There's some wind noise too. Is that because the engine/road/tyre noise is so well suppressed that I can hear the whistling wind? Or is it a genuine complaint? Don't forget I'm zipping along at 130kmh.

All of a sudden I'm at the ferry. Trip over. I got mighty well acquainted with the KODIAQ over the couple of days. I pushed it hard; and yes I nitpicked.

But overall how do I feel about it? I like the looks; the front is eye-catching, smart. This 'Skoda' design works well.

From the side it looks like an elongated Range Rover Evoque/Discovery Sport - and we know how well that sort of profile has gone down.

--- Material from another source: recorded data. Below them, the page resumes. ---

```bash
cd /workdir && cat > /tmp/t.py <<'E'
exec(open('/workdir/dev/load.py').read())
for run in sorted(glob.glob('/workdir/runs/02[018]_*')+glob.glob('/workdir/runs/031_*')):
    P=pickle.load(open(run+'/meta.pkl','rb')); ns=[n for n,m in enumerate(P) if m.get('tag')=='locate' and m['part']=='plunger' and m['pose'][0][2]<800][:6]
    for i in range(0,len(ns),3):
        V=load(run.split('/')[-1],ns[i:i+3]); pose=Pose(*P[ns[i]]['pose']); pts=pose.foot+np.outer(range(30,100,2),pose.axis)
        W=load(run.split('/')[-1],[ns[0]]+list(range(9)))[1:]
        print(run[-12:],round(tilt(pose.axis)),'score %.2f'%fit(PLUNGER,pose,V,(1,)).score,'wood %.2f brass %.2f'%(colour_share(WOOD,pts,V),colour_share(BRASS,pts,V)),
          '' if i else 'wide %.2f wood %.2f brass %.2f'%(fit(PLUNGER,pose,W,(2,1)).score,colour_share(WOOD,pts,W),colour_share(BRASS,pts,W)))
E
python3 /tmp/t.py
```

The long wheelbase (which helps interior space) also means the overhangs front and rear are quick short.

In heavy Toulouse traffic that helped, as the car never felt over-large and was easy to drive through narrow gaps of opportunity.

The cabin is smartly laid out, roomy and practical - families will like it and the materials felt and seemed to be of good quality.

Overall, I'd describe the KODIAQ as a well-balanced package. It's not a revolution; rather it's a clever mix of what people are looking for from their SUV/Crossovers these days: good looks, room, plenty of kit and (I expect) a good price.

Make no mistake price will be vital to compete against 7-seaters such as the Hyundai Santa Fe, KIA Sorento, Nissan X-trail etc and even more so to rival 5-seaters such as the Hyundai Tucson, Volkswagen Tiguan, Toyota Rav4, Renault Kadjar etc.

With the exception of the initial Rapid, SKODA have always hit the ground running with their new cars. With the new KODIAQ I feel they have already given themselves a good head start.